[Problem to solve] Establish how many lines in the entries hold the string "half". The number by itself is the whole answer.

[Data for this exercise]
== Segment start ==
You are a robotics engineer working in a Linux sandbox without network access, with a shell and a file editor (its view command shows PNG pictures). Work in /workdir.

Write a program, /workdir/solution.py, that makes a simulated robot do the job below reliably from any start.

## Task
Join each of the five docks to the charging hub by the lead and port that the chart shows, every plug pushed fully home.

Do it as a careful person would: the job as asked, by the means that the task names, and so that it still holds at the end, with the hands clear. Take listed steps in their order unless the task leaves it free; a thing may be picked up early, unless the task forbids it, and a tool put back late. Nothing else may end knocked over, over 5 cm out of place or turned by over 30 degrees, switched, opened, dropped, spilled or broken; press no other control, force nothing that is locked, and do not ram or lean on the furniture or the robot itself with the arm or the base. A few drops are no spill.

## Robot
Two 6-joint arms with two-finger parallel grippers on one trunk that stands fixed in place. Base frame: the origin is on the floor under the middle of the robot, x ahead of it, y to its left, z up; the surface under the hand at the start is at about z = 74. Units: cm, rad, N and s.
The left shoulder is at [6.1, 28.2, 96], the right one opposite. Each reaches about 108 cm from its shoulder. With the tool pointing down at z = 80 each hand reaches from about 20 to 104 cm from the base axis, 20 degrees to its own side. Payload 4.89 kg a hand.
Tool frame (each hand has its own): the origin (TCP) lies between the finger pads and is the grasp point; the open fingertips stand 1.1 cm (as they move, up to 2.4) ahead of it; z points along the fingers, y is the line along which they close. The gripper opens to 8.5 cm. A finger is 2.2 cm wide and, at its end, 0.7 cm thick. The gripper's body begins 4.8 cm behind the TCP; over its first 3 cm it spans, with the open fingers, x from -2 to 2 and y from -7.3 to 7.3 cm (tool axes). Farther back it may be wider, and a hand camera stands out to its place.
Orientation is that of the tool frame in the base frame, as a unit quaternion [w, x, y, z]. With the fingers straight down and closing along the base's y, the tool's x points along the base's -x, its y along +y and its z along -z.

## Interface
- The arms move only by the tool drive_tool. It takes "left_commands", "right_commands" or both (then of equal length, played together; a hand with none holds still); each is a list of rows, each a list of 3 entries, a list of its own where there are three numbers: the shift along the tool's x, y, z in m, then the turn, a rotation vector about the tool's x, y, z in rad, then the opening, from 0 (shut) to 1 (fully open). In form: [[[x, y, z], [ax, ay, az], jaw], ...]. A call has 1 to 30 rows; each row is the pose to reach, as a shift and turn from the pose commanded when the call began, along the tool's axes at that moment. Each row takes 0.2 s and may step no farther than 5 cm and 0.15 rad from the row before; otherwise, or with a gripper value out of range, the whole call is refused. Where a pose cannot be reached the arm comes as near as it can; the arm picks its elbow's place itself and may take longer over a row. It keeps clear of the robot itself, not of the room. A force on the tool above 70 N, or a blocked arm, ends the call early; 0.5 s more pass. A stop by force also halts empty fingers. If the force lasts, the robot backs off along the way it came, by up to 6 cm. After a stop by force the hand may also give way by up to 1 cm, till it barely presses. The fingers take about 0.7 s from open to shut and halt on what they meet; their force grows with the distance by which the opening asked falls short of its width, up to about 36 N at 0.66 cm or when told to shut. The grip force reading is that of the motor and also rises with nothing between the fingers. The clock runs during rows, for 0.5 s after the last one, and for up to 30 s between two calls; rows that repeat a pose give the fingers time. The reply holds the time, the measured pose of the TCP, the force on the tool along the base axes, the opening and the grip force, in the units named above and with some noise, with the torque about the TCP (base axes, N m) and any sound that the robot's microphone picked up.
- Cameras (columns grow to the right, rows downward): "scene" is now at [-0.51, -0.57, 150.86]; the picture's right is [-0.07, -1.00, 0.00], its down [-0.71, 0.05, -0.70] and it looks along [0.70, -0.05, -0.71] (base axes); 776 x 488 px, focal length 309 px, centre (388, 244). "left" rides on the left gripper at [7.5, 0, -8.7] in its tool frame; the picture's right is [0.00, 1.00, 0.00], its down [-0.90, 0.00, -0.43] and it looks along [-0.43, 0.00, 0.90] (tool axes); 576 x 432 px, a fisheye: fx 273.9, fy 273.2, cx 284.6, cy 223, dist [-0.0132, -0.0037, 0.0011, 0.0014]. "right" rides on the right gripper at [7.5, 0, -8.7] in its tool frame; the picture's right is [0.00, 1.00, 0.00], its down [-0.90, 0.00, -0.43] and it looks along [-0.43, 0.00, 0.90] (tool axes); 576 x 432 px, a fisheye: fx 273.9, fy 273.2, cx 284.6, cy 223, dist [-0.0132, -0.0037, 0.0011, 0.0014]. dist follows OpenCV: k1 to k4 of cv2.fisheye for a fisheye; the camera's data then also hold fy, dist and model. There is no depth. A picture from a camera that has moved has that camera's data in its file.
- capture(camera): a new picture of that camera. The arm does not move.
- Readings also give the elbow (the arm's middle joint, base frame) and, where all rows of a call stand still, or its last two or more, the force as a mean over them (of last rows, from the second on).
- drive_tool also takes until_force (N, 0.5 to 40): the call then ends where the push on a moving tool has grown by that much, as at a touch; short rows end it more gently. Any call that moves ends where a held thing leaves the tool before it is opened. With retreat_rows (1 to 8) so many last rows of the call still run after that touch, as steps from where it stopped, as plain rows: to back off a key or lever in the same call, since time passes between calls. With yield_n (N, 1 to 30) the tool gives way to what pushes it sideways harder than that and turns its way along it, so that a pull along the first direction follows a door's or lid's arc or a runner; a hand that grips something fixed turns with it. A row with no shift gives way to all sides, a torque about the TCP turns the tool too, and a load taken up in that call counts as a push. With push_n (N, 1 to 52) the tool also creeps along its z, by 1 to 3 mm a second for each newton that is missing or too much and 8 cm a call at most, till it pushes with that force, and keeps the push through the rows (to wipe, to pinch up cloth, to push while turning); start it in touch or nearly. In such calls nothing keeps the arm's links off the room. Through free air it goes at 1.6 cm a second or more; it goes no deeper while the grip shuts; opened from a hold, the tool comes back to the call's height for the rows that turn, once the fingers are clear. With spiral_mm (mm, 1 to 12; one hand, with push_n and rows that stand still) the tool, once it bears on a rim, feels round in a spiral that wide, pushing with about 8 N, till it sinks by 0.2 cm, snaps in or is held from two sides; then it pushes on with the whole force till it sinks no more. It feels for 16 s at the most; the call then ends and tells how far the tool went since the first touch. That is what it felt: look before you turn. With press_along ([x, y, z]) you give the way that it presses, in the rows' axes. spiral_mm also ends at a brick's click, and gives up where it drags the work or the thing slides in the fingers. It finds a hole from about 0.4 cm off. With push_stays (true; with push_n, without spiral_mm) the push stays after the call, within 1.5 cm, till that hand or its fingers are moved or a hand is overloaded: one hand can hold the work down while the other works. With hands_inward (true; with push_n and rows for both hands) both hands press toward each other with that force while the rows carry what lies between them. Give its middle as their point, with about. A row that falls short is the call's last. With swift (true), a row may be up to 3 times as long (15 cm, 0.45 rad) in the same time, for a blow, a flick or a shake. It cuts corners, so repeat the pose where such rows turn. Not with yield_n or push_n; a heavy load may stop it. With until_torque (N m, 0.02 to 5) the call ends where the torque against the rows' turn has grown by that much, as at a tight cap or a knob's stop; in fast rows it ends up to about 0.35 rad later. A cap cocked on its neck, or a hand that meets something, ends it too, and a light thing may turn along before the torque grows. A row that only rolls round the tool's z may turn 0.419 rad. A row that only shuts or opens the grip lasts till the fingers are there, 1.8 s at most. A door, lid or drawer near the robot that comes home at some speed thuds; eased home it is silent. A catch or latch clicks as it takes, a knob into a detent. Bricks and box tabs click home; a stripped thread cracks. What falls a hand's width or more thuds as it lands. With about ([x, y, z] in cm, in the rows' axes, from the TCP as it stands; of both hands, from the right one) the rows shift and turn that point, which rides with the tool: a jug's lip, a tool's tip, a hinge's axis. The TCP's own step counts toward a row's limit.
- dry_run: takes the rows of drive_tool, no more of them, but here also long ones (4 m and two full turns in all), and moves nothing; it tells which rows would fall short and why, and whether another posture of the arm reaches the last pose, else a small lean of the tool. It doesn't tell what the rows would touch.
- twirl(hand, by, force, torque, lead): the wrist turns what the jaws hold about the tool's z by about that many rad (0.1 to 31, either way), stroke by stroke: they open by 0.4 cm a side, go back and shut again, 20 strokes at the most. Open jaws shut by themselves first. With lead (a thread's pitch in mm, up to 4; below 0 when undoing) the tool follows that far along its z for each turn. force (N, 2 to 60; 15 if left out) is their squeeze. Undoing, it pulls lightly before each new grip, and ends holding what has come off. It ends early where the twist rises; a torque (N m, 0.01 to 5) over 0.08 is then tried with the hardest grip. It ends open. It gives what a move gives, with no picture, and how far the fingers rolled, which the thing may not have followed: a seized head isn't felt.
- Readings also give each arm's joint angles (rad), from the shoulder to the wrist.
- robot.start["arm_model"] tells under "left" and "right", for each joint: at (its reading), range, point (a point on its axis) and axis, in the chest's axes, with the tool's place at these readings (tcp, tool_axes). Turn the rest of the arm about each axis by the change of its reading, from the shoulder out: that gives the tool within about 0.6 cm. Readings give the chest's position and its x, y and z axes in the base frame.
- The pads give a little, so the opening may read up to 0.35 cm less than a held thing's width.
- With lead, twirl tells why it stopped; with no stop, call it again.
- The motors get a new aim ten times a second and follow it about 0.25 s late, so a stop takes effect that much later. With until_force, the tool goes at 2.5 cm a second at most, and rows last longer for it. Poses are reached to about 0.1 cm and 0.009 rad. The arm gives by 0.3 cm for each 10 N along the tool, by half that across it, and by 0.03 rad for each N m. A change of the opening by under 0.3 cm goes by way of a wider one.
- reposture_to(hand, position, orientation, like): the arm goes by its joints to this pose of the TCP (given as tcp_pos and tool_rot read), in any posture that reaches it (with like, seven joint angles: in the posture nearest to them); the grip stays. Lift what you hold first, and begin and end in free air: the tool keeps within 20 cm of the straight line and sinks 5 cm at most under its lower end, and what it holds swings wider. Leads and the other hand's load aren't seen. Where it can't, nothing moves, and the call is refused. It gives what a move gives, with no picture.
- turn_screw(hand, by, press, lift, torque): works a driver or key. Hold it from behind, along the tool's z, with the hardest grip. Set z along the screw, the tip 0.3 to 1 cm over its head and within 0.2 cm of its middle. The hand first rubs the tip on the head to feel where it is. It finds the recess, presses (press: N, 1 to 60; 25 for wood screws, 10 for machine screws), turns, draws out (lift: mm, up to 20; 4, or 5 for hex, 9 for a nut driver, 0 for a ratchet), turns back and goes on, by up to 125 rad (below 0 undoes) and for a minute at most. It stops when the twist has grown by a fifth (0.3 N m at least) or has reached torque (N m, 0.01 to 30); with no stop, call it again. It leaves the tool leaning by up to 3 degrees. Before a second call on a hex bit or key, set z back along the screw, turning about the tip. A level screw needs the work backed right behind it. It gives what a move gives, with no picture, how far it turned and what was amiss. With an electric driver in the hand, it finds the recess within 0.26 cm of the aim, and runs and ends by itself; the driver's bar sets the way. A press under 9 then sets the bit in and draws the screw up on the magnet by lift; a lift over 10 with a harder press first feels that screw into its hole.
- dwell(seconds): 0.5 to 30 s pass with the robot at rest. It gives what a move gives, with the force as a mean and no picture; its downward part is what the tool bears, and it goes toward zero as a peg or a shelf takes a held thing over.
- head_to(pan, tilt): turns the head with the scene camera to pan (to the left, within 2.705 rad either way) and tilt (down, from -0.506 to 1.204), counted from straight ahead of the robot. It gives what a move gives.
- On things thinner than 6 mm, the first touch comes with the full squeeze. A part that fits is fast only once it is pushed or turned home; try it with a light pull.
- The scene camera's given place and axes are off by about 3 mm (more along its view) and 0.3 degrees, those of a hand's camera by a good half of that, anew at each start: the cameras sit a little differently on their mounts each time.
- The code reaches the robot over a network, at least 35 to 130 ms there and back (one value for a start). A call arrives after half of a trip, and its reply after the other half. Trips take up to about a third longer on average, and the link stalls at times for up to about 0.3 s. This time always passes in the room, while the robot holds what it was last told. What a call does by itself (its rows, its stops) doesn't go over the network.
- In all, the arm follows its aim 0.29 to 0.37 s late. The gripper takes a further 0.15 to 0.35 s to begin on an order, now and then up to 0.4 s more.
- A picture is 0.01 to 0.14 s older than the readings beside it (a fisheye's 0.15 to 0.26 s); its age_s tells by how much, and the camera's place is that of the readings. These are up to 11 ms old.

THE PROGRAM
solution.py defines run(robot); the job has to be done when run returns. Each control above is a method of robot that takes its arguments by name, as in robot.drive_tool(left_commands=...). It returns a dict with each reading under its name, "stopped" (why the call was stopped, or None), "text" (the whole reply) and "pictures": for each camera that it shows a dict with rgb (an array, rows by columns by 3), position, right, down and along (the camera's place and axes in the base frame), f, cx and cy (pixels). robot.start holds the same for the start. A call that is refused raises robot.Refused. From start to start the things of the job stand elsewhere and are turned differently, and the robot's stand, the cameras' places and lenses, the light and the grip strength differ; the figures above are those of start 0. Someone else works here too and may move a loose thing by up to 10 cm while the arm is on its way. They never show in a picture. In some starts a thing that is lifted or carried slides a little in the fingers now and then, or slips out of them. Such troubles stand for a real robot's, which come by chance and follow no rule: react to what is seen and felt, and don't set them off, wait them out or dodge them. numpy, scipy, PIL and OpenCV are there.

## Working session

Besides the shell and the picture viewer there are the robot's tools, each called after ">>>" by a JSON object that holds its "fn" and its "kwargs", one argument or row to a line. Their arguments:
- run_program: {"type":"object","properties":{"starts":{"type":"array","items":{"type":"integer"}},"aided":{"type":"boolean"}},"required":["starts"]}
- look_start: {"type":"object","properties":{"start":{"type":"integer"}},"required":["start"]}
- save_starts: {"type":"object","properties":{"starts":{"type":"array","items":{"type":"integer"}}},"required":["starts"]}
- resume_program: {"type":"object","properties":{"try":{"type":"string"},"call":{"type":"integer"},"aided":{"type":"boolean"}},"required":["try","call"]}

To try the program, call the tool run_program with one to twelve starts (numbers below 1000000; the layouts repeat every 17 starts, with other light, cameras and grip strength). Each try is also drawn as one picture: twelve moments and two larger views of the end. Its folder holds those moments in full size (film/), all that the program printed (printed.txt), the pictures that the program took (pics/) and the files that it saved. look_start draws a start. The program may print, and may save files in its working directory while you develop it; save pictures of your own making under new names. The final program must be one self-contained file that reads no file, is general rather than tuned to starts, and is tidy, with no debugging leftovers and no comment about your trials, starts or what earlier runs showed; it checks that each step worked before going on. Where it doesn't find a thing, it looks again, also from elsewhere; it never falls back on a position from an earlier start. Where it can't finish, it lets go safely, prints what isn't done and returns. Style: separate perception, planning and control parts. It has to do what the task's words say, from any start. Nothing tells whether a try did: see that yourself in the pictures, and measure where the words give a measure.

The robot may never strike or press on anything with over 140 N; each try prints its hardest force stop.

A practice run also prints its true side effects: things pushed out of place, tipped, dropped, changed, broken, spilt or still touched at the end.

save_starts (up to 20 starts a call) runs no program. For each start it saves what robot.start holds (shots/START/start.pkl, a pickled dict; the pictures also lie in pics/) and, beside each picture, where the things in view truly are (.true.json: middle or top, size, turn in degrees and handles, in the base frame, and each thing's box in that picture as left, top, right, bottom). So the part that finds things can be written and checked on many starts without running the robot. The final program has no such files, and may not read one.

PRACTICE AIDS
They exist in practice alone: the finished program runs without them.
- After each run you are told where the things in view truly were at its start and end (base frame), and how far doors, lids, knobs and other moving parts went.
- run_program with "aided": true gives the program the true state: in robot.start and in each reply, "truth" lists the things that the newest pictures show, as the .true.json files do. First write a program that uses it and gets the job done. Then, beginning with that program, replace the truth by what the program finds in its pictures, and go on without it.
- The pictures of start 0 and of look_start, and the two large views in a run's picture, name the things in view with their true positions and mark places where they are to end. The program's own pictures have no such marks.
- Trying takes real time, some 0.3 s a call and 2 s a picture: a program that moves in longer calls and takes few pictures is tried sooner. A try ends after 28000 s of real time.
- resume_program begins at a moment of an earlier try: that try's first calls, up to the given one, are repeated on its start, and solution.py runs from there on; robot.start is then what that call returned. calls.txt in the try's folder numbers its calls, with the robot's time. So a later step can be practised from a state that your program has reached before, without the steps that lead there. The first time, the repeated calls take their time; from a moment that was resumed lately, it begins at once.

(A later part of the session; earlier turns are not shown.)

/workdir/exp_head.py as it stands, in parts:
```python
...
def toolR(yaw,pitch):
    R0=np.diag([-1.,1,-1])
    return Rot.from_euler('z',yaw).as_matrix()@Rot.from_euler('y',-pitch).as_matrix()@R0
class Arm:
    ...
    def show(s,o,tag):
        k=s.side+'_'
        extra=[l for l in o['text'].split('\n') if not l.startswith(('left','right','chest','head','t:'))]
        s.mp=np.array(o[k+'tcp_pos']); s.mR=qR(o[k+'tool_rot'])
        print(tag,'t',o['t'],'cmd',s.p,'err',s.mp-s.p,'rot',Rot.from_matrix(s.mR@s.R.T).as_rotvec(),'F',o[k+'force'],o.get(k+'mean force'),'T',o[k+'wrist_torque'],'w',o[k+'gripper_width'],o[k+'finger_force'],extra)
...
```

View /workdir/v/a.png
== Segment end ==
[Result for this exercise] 3